Capítulo 12 · 4 min de lectura
Traducción por IA — pendiente de revisión
Vosotros los pámpanos
Yo soy la vid, vosotros los pámpanos—Juan 15.5
Cristo ya había hablado mucho del pámpano; aquí llega a la aplicación personal: “Vosotros sois los pámpanos de que he estado hablando. Así como yo soy la Vid, comprometida a ser y a hacer todo cuanto los pámpanos necesitan, así ahora os pido, en la nueva dispensación del Espíritu Santo que os he venido prometiendo, que aceptéis el lugar que os doy y que seáis mis pámpanos en la tierra”. La relación que busca establecer es intensamente personal: todo pende de dos pequeñas palabras: yo y tú. Y para nosotros es tan intensamente personal como para los primeros discípulos. Presentémonos delante de nuestro Señor, hasta que hable a cada uno de nosotros con poder, y toda nuestra alma lo sienta: “Yo soy la Vid; tú eres el pámpano”.
Querido discípulo de Jesús, por joven o débil que seas, oye la voz: “Tú eres el pámpano”. No has de ser nada menos. Que ninguna falsa humildad, ningún temor carnal al sacrificio, ninguna duda incrédula acerca de aquello para lo que te sientes capaz, te impida decir: “Seré un pámpano, con todo lo que ello pueda significar: un pámpano muy débil, pero tan semejante a la Vid como sea posible, porque soy de la misma naturaleza y recibo del mismo espíritu. Un pámpano totalmente incapaz, y sin embargo tan manifiestamente apartado delante de Dios y de los hombres, tan enteramente entregado a la obra de llevar fruto, como la Vid misma. Un pámpano que no es nada en sí mismo, y que sin embargo descansa y se regocija en la fe que sabe que Él proveerá para todo. Sí, por su gracia seré nada menos que un pámpano, y todo cuanto Él quiere que sea, para que por medio de mí Él dé su fruto”.

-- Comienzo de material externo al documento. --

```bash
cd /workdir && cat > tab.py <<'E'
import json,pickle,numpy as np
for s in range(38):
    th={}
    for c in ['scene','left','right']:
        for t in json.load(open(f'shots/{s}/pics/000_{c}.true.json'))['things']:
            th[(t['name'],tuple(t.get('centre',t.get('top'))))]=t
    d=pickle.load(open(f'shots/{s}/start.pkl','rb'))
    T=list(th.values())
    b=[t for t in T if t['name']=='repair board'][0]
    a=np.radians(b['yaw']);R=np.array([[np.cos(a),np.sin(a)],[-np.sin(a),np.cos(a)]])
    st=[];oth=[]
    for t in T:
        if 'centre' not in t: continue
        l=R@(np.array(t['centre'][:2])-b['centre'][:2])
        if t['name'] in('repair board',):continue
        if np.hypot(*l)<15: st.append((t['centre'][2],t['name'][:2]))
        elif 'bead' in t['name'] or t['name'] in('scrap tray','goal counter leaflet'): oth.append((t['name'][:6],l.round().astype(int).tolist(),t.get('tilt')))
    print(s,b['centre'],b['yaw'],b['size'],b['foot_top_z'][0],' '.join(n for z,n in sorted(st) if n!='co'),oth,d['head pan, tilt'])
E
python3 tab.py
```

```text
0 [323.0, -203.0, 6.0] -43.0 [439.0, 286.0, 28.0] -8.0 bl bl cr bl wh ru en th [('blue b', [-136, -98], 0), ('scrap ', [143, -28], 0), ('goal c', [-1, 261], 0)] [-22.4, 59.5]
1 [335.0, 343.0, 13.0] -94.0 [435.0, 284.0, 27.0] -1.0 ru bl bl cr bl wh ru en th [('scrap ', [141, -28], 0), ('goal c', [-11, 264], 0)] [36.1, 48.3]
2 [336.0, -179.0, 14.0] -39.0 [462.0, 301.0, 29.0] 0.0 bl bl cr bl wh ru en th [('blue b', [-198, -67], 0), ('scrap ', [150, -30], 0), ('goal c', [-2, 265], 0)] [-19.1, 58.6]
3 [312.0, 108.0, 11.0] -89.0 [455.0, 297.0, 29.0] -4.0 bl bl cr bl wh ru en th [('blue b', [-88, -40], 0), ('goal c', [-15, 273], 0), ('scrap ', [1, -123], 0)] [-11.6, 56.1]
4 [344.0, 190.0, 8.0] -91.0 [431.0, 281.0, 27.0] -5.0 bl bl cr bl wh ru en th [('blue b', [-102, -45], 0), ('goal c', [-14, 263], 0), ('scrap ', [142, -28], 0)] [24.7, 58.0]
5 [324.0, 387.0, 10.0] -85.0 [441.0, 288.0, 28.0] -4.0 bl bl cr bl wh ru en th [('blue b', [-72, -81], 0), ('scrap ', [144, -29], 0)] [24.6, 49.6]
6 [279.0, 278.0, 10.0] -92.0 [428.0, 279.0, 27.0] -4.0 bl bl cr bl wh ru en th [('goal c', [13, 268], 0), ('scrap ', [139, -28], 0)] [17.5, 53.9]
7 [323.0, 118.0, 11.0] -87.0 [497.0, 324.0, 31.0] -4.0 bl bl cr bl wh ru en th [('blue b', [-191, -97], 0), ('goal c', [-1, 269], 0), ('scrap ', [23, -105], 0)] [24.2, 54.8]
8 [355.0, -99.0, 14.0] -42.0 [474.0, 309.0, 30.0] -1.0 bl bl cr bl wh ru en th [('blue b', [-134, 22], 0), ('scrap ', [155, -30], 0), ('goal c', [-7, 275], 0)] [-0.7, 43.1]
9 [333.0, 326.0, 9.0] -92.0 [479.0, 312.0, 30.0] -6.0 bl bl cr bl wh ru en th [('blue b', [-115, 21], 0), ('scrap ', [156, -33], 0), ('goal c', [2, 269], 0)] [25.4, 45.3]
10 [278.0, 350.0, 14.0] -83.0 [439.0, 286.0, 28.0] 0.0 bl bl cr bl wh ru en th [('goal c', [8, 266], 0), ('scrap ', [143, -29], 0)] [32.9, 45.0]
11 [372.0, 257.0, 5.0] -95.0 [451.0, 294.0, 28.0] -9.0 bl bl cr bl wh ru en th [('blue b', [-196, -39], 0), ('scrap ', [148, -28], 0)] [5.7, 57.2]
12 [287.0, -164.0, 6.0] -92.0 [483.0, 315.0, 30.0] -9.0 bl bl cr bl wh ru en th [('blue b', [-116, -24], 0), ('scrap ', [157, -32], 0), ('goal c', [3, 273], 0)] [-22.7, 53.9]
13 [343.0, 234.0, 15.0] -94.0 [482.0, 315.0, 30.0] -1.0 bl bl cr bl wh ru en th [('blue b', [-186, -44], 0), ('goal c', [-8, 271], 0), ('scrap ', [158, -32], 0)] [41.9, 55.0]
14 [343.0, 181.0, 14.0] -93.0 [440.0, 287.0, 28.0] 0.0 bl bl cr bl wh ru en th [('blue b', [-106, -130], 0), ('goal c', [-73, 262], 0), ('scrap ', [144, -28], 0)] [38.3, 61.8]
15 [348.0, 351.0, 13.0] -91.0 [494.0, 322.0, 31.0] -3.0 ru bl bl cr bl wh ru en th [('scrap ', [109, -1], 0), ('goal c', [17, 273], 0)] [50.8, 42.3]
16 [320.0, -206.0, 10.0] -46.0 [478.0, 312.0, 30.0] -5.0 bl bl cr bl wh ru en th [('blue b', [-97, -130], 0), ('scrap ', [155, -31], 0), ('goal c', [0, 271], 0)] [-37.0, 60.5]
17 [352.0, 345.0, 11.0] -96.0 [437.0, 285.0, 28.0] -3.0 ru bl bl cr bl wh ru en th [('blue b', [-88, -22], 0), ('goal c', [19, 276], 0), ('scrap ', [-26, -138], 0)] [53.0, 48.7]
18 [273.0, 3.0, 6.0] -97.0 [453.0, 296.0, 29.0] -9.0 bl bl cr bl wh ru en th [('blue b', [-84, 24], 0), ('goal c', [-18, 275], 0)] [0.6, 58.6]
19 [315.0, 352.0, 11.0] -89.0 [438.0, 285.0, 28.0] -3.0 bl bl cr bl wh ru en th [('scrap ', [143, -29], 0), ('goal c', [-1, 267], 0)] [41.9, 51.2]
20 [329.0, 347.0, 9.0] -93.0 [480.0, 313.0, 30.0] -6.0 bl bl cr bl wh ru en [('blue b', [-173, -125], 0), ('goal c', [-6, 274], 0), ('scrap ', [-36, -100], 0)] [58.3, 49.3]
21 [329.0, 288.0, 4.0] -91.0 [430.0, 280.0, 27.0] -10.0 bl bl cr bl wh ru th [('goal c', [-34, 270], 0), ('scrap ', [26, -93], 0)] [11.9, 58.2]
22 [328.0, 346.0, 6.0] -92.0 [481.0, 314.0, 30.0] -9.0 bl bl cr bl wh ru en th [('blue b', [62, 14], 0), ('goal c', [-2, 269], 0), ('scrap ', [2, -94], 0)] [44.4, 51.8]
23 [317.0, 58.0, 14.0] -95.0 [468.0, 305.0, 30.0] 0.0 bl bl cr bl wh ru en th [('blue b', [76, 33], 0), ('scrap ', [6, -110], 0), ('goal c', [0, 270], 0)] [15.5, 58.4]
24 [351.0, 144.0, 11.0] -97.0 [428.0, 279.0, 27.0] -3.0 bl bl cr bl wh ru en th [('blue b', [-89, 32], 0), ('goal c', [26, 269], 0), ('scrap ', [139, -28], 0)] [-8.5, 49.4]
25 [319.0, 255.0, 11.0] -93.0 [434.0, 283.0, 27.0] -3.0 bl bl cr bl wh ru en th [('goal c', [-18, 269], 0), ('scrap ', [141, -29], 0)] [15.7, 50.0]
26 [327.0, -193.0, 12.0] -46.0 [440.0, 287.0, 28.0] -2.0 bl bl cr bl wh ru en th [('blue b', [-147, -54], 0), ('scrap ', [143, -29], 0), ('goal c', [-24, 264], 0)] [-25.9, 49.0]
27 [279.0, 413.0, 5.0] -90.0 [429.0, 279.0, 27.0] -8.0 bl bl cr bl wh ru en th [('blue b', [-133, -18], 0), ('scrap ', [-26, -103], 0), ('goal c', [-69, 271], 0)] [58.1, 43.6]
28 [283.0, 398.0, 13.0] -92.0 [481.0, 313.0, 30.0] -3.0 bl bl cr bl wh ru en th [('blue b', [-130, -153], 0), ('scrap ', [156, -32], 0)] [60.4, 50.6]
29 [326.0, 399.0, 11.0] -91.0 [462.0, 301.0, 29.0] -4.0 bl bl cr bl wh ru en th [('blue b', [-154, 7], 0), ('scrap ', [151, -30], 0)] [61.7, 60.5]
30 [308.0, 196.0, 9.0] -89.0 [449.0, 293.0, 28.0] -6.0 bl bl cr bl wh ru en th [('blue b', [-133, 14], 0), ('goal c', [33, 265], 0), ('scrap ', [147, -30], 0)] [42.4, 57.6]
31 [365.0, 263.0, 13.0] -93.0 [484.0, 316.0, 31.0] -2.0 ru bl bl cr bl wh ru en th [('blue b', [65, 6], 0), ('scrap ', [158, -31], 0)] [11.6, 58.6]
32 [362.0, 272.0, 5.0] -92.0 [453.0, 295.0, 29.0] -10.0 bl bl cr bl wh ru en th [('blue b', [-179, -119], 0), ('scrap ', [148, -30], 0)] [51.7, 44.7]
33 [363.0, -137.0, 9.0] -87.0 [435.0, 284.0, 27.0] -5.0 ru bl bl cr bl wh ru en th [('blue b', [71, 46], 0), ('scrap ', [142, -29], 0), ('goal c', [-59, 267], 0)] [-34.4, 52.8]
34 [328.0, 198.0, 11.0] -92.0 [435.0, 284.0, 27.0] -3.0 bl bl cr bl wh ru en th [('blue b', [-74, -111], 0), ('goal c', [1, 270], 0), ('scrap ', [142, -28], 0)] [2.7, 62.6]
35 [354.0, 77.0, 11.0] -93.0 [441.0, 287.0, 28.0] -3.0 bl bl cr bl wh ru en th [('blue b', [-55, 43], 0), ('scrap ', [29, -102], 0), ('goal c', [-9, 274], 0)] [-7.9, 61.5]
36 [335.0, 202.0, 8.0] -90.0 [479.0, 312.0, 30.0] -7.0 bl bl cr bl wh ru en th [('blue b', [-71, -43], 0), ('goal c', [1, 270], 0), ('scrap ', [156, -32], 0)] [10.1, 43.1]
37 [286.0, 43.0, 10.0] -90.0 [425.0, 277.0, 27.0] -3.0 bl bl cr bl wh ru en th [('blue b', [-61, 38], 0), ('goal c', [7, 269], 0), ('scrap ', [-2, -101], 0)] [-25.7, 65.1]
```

Tú eres el pámpano. No necesitas ser nada más. No necesitas, ni por un solo momento del día, cargar sobre ti la responsabilidad de la Vid. No necesitas abandonar el lugar de entera dependencia y de confianza ilimitada. Menos que nada necesitas inquietarte acerca de cómo has de comprender el misterio, o cumplir sus condiciones, o realizar su bienaventurado fin. La Vid lo dará todo y lo obrará todo. El Padre, el Labrador, vela sobre tu unión con la Vid y tu crecimiento en ella. No necesitas ser nada más que un pámpano. ¡Solo un pámpano! Sea esa tu consigna; te conducirá por la senda de la continua entrega a la obra de Cristo, de la verdadera obediencia a cada uno de sus mandatos, de la gozosa expectación de toda su gracia.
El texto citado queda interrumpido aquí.